Kruse had arranged the course thematically rather than chronologically, so he was able to swap the lecture. He started off the class by explaining the change to students, joking that they’d instead cover something light: the Vietnam War.
That topic, too, may have felt close to home for some students, Kruse noted, given the parallels between the anti-war movement then and today’s pro-Palestinian activism. Still, he thought a bit of distance between election night and the 1968 material might help students feel less raw about it — and be better positioned to see that historical parallels, while important, can also be overstated.
Flower Darby, an associate director of the Teaching for Learning Center at the University of Missouri at Columbia, surprised herself by designing her first class period after the election to give students a break from thinking about it. Earlier in the week, she’d focused on the event by conducting an Election Day activity where students drew slips of paper listing one of the theories they’d covered in the course and were assigned to analyze how it pertained to either the Harris or Trump campaign.

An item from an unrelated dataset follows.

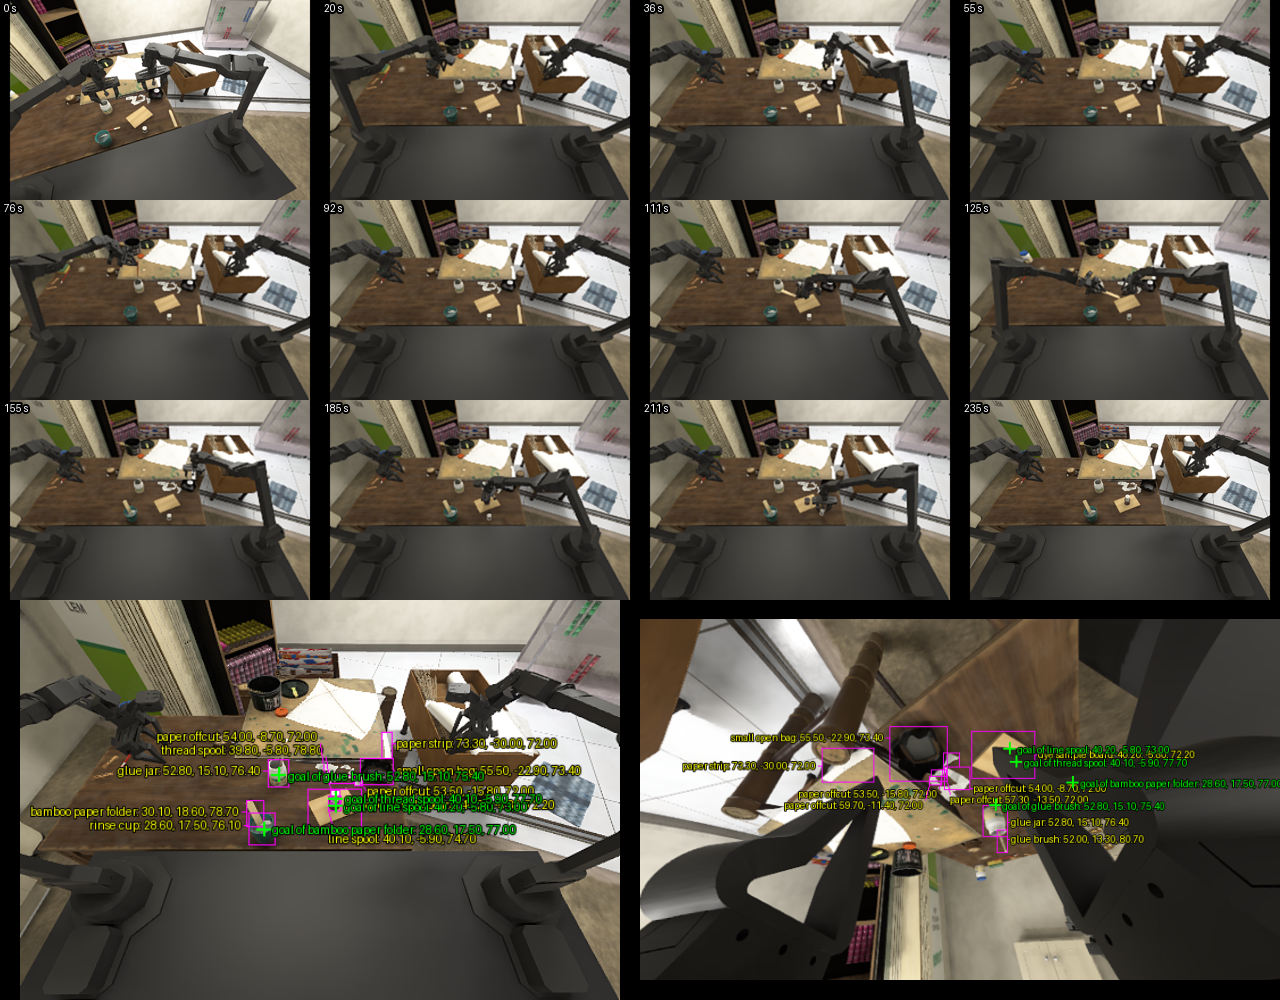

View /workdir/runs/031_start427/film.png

Darby said she had worked hard earlier in the term to build community in the classroom, laying the groundwork to tackle difficult material together.
As the week went on, Darby, who had mentioned her concerns about the election to her students, considered canceling the next class period, on Thursday. But as she thought about it more — inspired, in part, by a LinkedIn post by Karen Costa, an author and faculty developer who teaches as an adjunct — she decided to hold it.

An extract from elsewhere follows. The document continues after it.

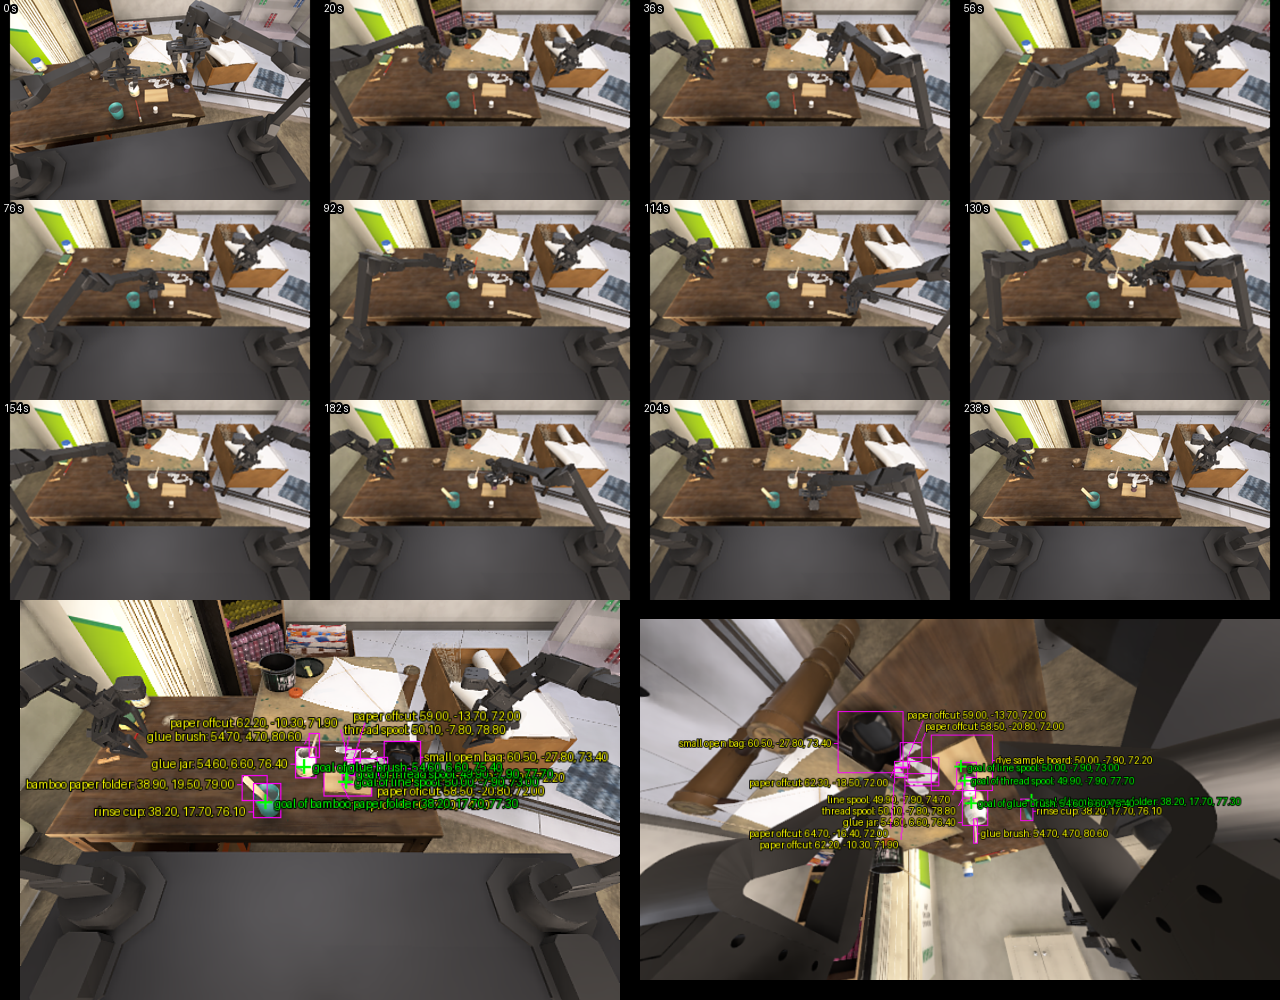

Darby wrote to her students to let them know that the Thursday class period would not address politics or the election at all. But, she added, if they wanted to talk about it with her individually, they could.
She wanted to strike a balance, supporting students who were struggling with the results without alienating students who were conservative, or those simply sick of thinking about the election.
Perhaps the ways professors approached the election in class speak, more than anything, to the way they see their role in students’ lives. Some of that has to do with the subject matter they’re teaching and to which students. It’s also a matter of philosophical differences among faculty members.
Charles H.F. Davis III had thought ahead about how he might respond to the election. Davis, an assistant professor in the School of Education at the University of Michigan at Ann Arbor, sent an email to the students taking his interdisciplinary graduate course, “Power, Privilege, and the Politics of Difference,” ahead of their class meeting. He opened the message, which he also posted on X, by saying he wouldn’t begin with “hope this finds you well,” because after Trump’s win, “we are not well.” Davis then explained why he would still hold class, described how the time would be spent, and reminded students they could always miss class if they needed to.
The email, Davis thought, could offer a model for colleagues. Students, Davis said, “expect professors to demonstrate moral and ethical leadership.”
Davis carefully designed his class. He first had students give a presentation as planned before examining preliminary voting data, and only then did they discuss the election, an approach that helps “temper” the deep emotions such a discussion can provoke.
“Although not all faculty may be equipped to do this,” Davis said, “universities absolutely have faculty that are there, that have expertise, that they often do not call upon or engage with in a meaningful way.”
And, he added, given that not every professor is positioned to lead this kind of discussion, institutions have a responsibility to provide students with other resources for responding to the election beyond the classroom.